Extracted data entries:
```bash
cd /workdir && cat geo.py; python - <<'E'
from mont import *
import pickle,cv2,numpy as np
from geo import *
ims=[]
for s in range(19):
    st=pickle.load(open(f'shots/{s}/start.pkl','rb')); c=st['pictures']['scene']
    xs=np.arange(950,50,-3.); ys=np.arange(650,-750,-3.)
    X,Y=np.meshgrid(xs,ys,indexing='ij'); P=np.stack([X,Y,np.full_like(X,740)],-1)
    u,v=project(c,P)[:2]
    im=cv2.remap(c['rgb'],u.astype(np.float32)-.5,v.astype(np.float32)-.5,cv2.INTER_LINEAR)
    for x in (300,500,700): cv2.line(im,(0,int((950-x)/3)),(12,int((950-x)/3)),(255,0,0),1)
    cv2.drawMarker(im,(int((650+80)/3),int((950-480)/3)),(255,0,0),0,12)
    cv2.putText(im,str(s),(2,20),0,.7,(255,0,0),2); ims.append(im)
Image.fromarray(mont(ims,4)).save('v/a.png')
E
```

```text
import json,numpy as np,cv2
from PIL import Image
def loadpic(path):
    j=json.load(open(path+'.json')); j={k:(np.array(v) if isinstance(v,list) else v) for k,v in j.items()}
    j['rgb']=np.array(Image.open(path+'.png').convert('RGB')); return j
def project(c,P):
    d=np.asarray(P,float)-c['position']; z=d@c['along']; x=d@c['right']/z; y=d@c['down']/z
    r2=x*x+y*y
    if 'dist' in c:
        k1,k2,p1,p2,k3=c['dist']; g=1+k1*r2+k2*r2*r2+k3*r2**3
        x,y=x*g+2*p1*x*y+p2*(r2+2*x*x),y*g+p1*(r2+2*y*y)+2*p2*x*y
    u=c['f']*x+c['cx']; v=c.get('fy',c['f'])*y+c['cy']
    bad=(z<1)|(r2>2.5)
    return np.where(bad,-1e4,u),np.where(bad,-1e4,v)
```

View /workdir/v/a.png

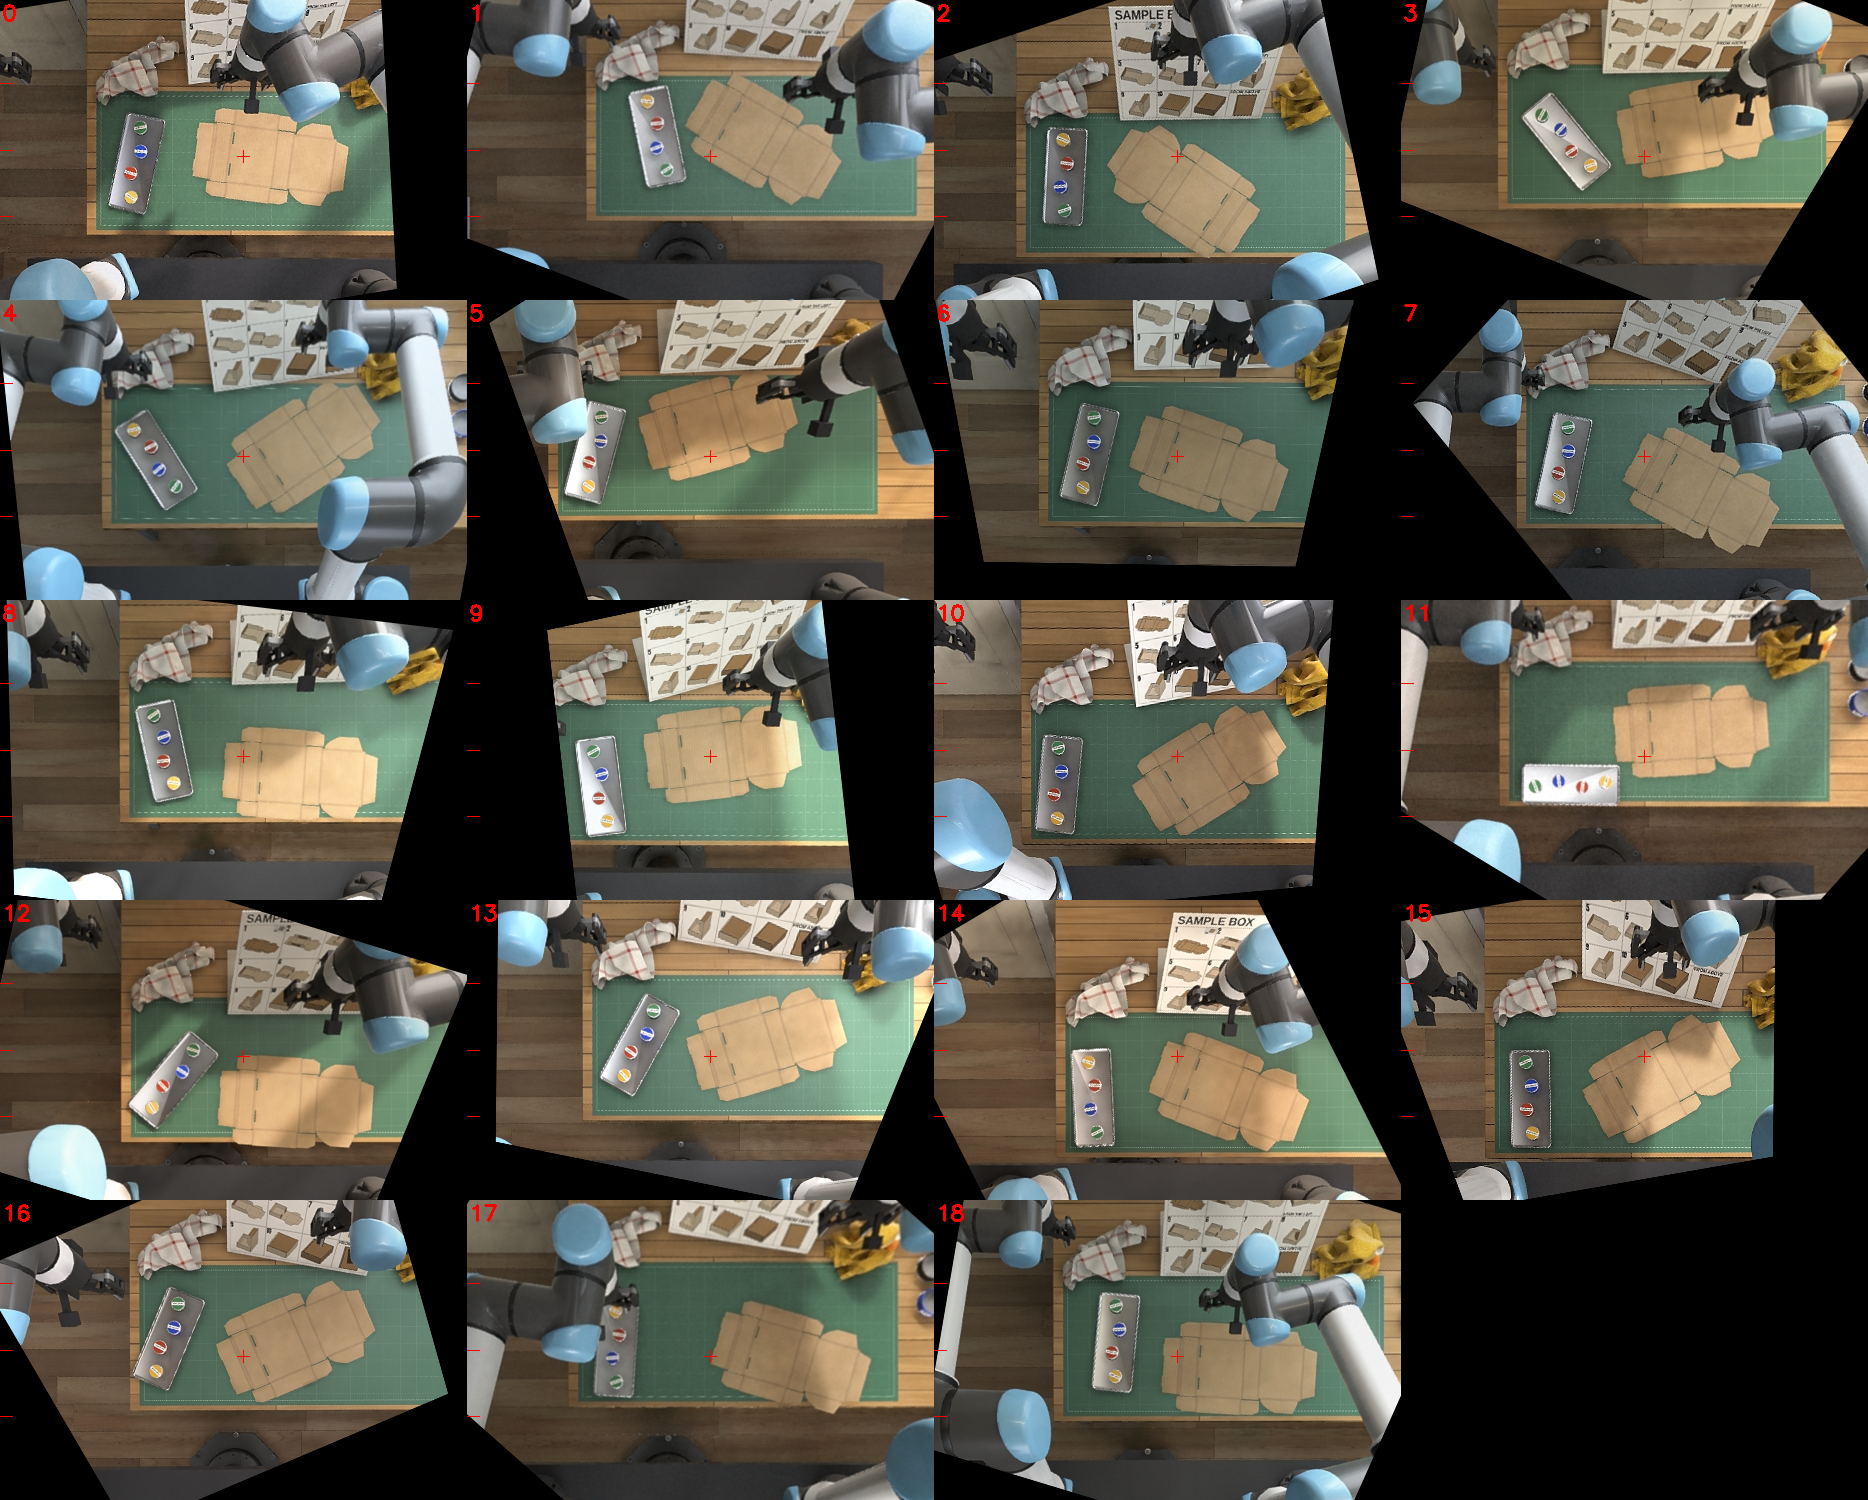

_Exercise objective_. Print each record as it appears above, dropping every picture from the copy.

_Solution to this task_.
```bash
cd /workdir && cat geo.py; python - <<'E'
from mont import *
import pickle,cv2,numpy as np
from geo import *
ims=[]
for s in range(19):
    st=pickle.load(open(f'shots/{s}/start.pkl','rb')); c=st['pictures']['scene']
    xs=np.arange(950,50,-3.); ys=np.arange(650,-750,-3.)
    X,Y=np.meshgrid(xs,ys,indexing='ij'); P=np.stack([X,Y,np.full_like(X,740)],-1)
    u,v=project(c,P)[:2]
    im=cv2.remap(c['rgb'],u.astype(np.float32)-.5,v.astype(np.float32)-.5,cv2.INTER_LINEAR)
    for x in (300,500,700): cv2.line(im,(0,int((950-x)/3)),(12,int((950-x)/3)),(255,0,0),1)
    cv2.drawMarker(im,(int((650+80)/3),int((950-480)/3)),(255,0,0),0,12)
    cv2.putText(im,str(s),(2,20),0,.7,(255,0,0),2); ims.append(im)
Image.fromarray(mont(ims,4)).save('v/a.png')
E
```

```text
import json,numpy as np,cv2
from PIL import Image
def loadpic(path):
    j=json.load(open(path+'.json')); j={k:(np.array(v) if isinstance(v,list) else v) for k,v in j.items()}
    j['rgb']=np.array(Image.open(path+'.png').convert('RGB')); return j
def project(c,P):
    d=np.asarray(P,float)-c['position']; z=d@c['along']; x=d@c['right']/z; y=d@c['down']/z
    r2=x*x+y*y
    if 'dist' in c:
        k1,k2,p1,p2,k3=c['dist']; g=1+k1*r2+k2*r2*r2+k3*r2**3
        x,y=x*g+2*p1*x*y+p2*(r2+2*x*x),y*g+p1*(r2+2*y*y)+2*p2*x*y
    u=c['f']*x+c['cx']; v=c.get('fy',c['f'])*y+c['cy']
    bad=(z<1)|(r2>2.5)
    return np.where(bad,-1e4,u),np.where(bad,-1e4,v)
```

View /workdir/v/a.png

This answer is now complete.